Twenty-two-month-old Mia is in the back seat, her cheeks like two red crab apples on her olive skin.

‘Something’s happened,’ she tells her. ‘I’ll just be a moment.’

The bonnet up, Jane scours the filthy motor and has nearly given up when she sees it. The fan. One of its blades. Bloody thing has sheared off. She looks under the car and back down the road. Where the hell did it go?

Shunting through her is the knowledge her mobile phone is dead, had cut out while she’d been talking to her mother. Actually they’d been arguing, fighting about nappies, the fact she washes cloth ones like a hippy! That’s what her mother had said, dispatching the insult expertly after which the phone – equally on target – had run out of battery. Jane knows her mother will assume she hung up on her.

Looking up and down the road, Jane is aware it could be some time before anyone drives past. Her vision shifts over the rolling paddocks. A white homestead is nestled in the yellow hills about a kilometre away. She’ll have to walk. Mia will roast if she doesn’t find some shade, and apart from a few lone manna gums there’s hardly a tree to be seen.

Mia’s little body clings monkey-like to her hip as she grabs a bottle of water from the front seat and pockets her wallet under her bra-strap. Leaving the hood up, she sets off towards the gate. Mia looks ahead. Already overheated, her little face is a frown of concentration.

*

John Crowley snaps the rope, testing its strength. He shimmies the ladder into the middle of the shed and climbs its rungs. The temperature rises as he ascends. He’s careful these days, aware of his age and all the changes that have incrementally taken place because of it. Still, it doesn’t mean he isn’t prone to a moment’s distraction, a flash of recall. He must have been thirty or so, his son below him, the child’s generous four-year-old expression turned up eagerly to listen to him. John Crowley would have been issuing an instruction, a request about a socket or a ratchet, something he wanted the boy to get him.

Dismissing his reminiscence, he raises his eyes to the roof only for light-headedness to jigger through him. In a jerky, abrupt movement – his heart leaping – he grabs at the sides of the ladder. Nearly bloody fell! He gulps, notes the rush of his blood before he shifts his gaze upwards again, slowly this time. He throws the rope he’s holding over the thick beam above him with care. Fully absorbed, he feeds it for length.
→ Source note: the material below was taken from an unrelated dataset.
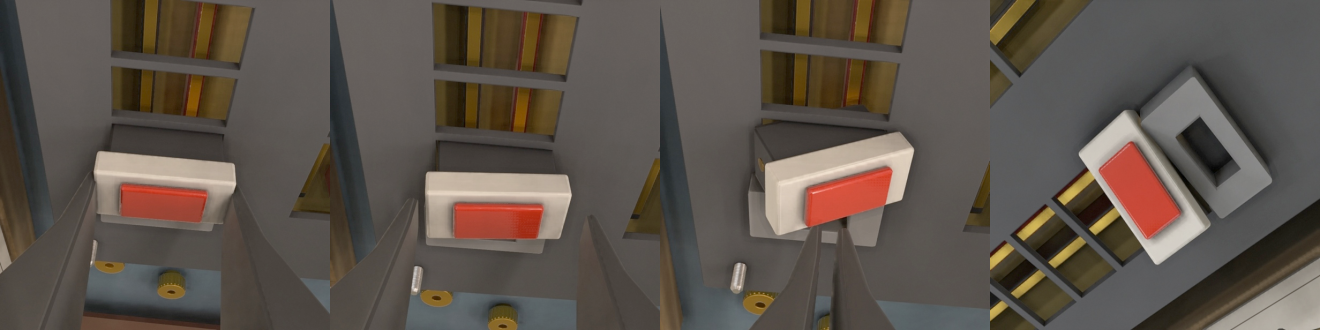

Back on the ground he stares at the new engine. Changing them over is a big job. His son is meant to be here with him, helping. But they argued and he left. Shot through. He is staying in town with friends. John Crowley has telephoned Christopher six, maybe seven times this morning, but it’s these new phones with their digital displays; his son knows it’s him and he isn’t answering.
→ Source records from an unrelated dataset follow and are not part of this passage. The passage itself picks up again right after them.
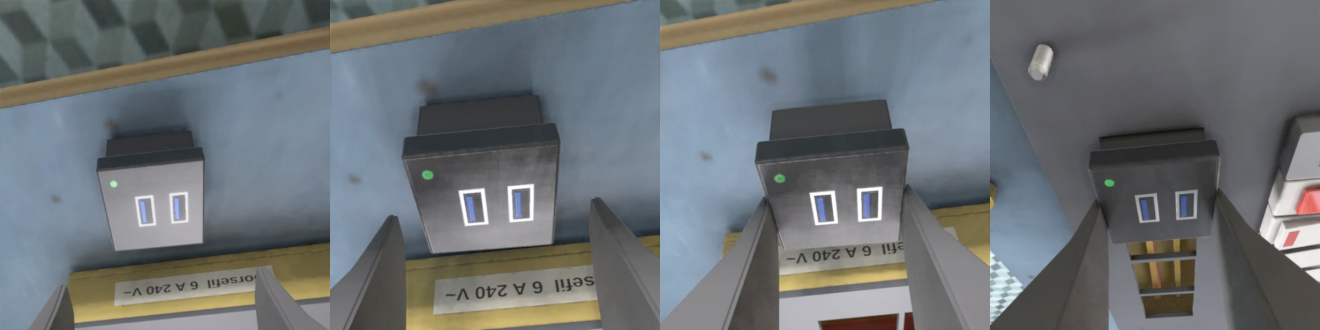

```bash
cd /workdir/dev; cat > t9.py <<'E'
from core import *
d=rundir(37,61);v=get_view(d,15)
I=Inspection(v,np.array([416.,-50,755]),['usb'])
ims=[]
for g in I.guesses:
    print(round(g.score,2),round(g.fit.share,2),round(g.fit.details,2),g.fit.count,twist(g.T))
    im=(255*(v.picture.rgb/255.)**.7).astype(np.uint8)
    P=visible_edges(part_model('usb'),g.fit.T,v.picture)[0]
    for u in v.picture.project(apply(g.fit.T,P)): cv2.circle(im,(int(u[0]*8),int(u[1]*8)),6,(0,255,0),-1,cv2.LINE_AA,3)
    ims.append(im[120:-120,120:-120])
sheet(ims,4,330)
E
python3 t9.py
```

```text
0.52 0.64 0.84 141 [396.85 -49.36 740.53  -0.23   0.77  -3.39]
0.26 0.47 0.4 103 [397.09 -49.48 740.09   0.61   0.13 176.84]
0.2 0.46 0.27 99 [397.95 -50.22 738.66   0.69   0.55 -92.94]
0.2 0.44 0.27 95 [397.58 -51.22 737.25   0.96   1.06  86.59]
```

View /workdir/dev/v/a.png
He raises his arm, manages to pinch the length of rope between his fingers. The chains are around the body of the motor already. Just got to attach the cord, he instructs himself. Not as if I haven’t done it before.

Jane watches her feet hit the yellow-gravelled driveway. The water bottle swings like a pendulum in and out of view. She’s struck a rhythm and her body is pumping heat, generating kilowatts of energy that could run more than a few LED lights, probably fire up her phone if she could plug it into herself.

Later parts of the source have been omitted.